CRÓNICA DA IIIª GUERRA MUNDIAL (Nº35): A MEMÓRIA DURADOIRA DOS POVOS DO ORIENTE

 Estas crónicas, com periodicidade irregular, destinam-se a ajudar na compreensão do que vem acontecendo no Mundo, partindo do ponto de vista de que estamos numa nova Guerra Mundial, a 3ª. 

Esta guerra mundial começou - segundo a minha visão da História contemporânea - desde o momento em que a OTAN desencadeou uma guerra não provocada, com os bombardeamentos aéros à Sérvia. Quis esta aliança bélica (não defensiva) mostrar ser capaz de arrasar um Estado europeu, ou qualquer outro que estivesse em contradição com as doutrinas neoliberais e a hegemonia dos EUA. 

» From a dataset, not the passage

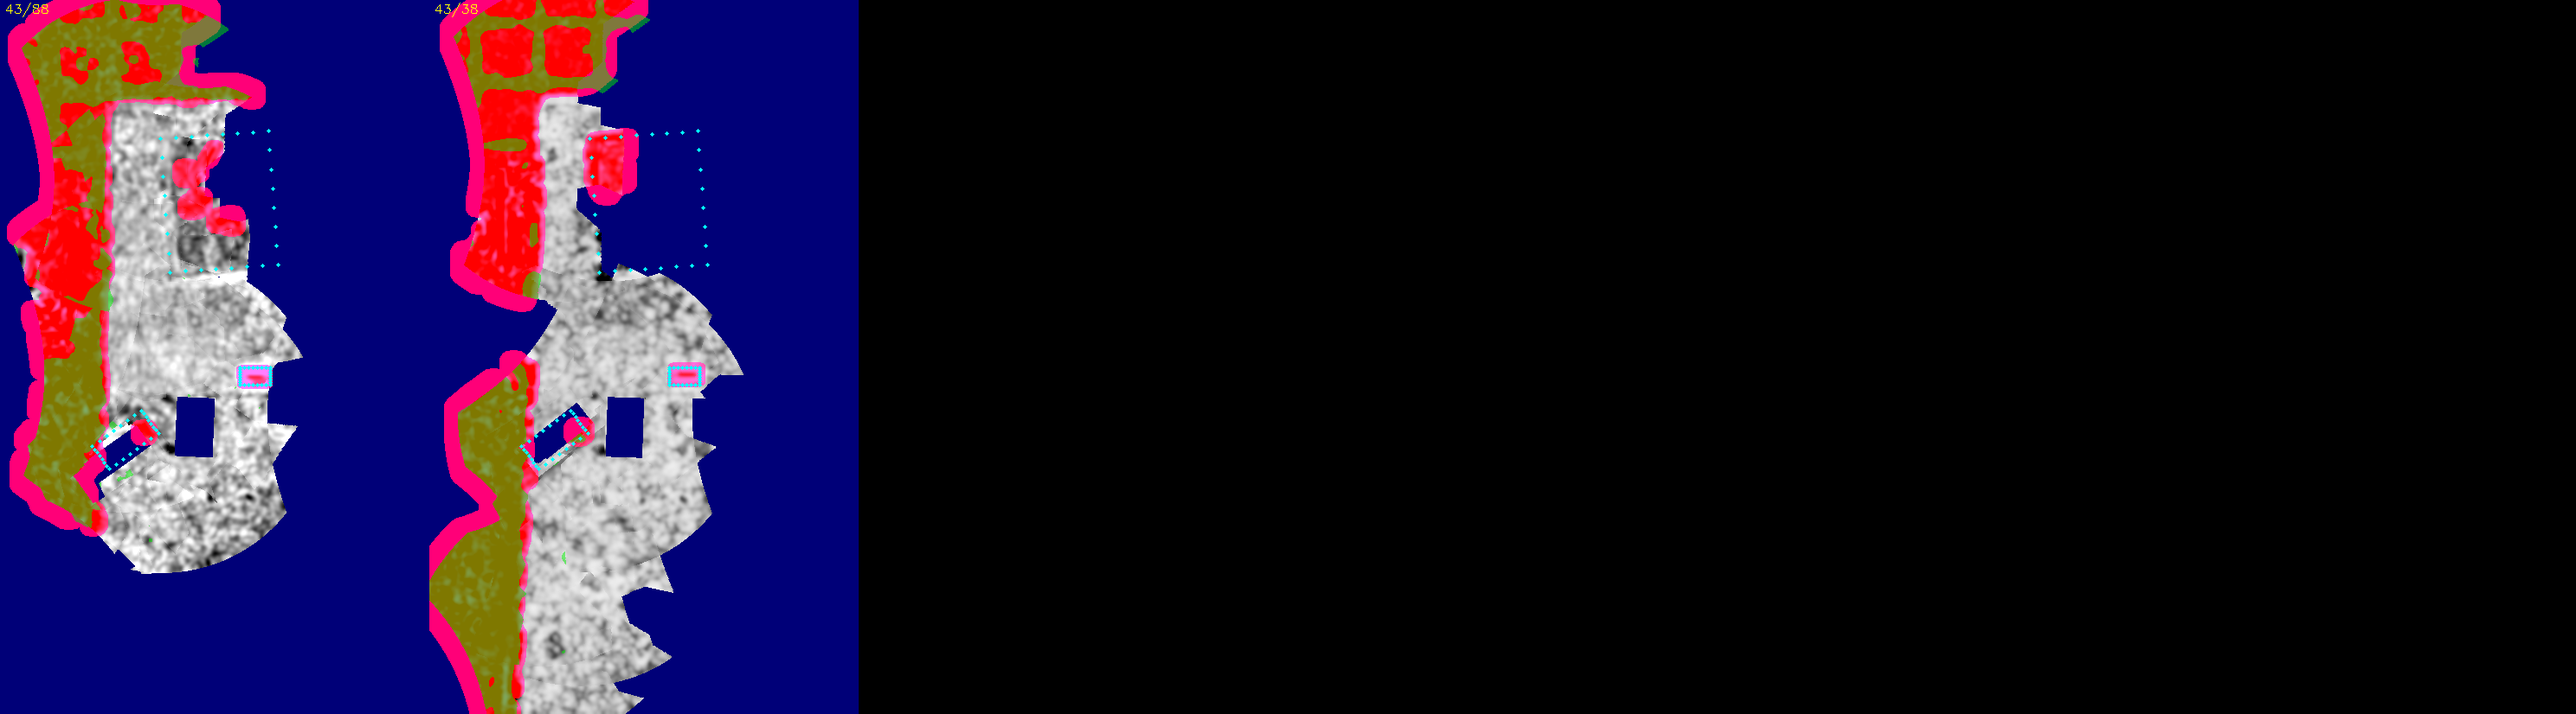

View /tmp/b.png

Desde 24 de Fevereiro de 2022, a «operação militar especial» foi desencadeada pela Rússia em defesa das populações russófonas do Don e enquanto resposta às sérias ameaças de genocídio pelo exército ucraniano, numa sucessão de crimes de guerra (cerca de 15.000 mortes civis) desde o golpe de Maidan em 2014, até ao início de 2022. 

Esta situação de guerra no solo ucraniano está longe de ser o primeiro sinal de que o Mundo se encaminha para uma ruptura completa entre o «Oriente» e o «Ocidente»: Desde os inícios do Século XXI que se multiplicaram estes sinais,  à medida que o Ocidente ia perdendo dominância económica, tecnológica e nos mercados internacionais. Com a criação e expansão dos BRICS, aumentava em paralelo a retórica belicista ocidental. Mas também no terreno geoestratégico e militar a OTAN ia incorporando várias nações, previamente integradas no Pacto de Varsóvia, tendo como consequência ser cada vez mais difícil a defesa do território da Rússia. 

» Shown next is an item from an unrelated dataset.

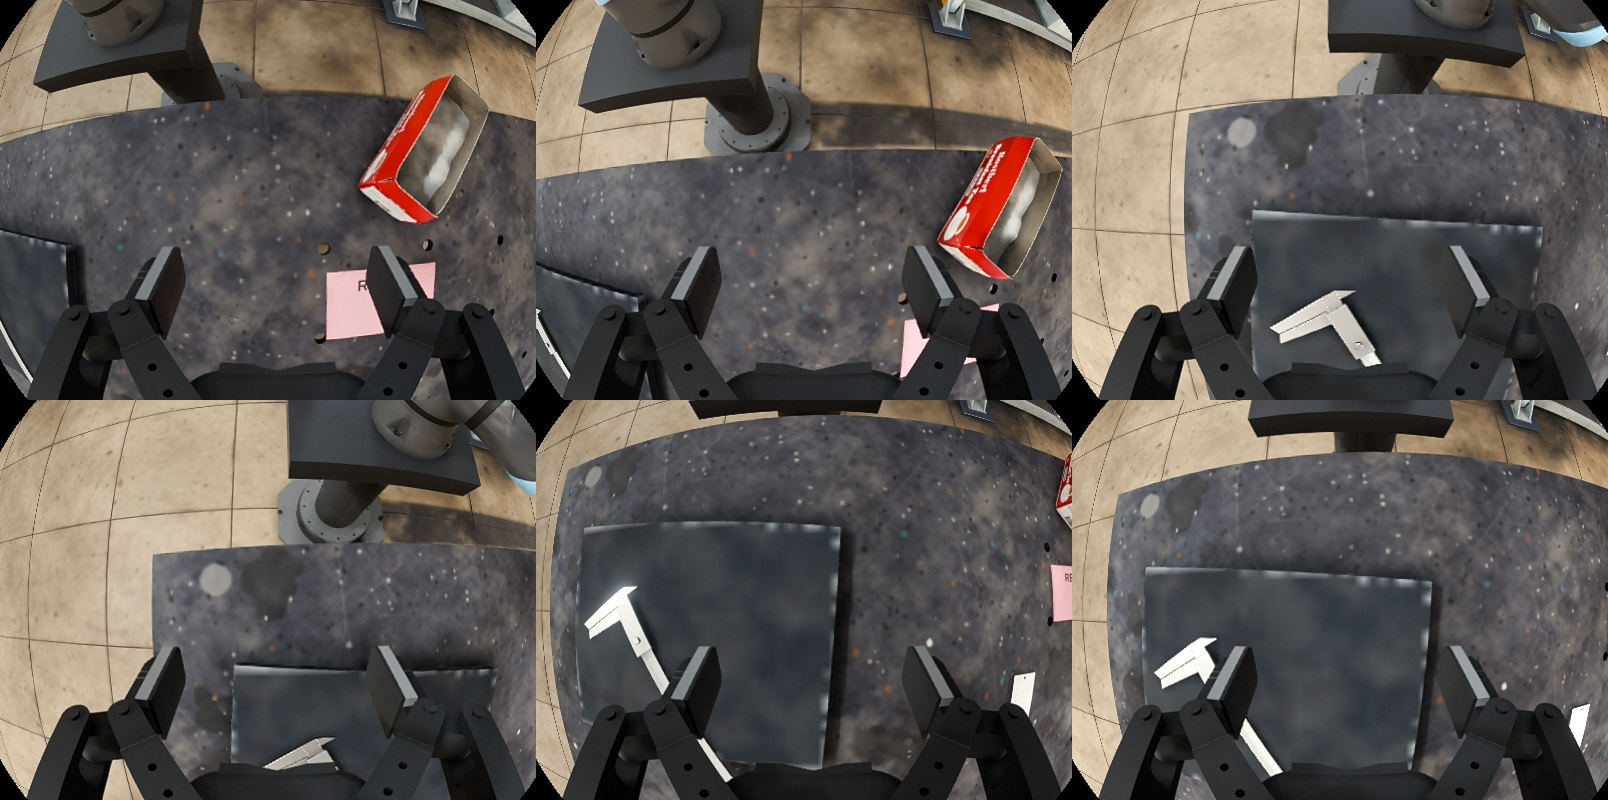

Esta agressividade do «Ocidente» - EUA, países da OTAN e  não-ocidentais como o Japão, a Coreia do Sul e Austrália - não se ficava pela Europa do Leste. Tinha muitos outros teatros, onde estava ativa:

- Na Ásia Ocidental, os sionistas e seu exército esmagavam impunemente as populações palestinas nos Territórios sob ocupação (Gaza, Cisjordânia, Jerusalém oriental). Frequentemente, faziam incursões militares destruidoras em países vizinhos, em particular, no Líbano e na Síria. 

- No Irão, raids aéreos israelitas bombardeavam instalações nucleares civis. Israel levou a cabo numerosos atentados terroristas no Irão, assassinando cientistas e militares de alta patente, com o auxílio ou aprovação tácita dos EUA, sob pretexto de eliminar «o perigo da república islâmica se dotar de armas nucleares».  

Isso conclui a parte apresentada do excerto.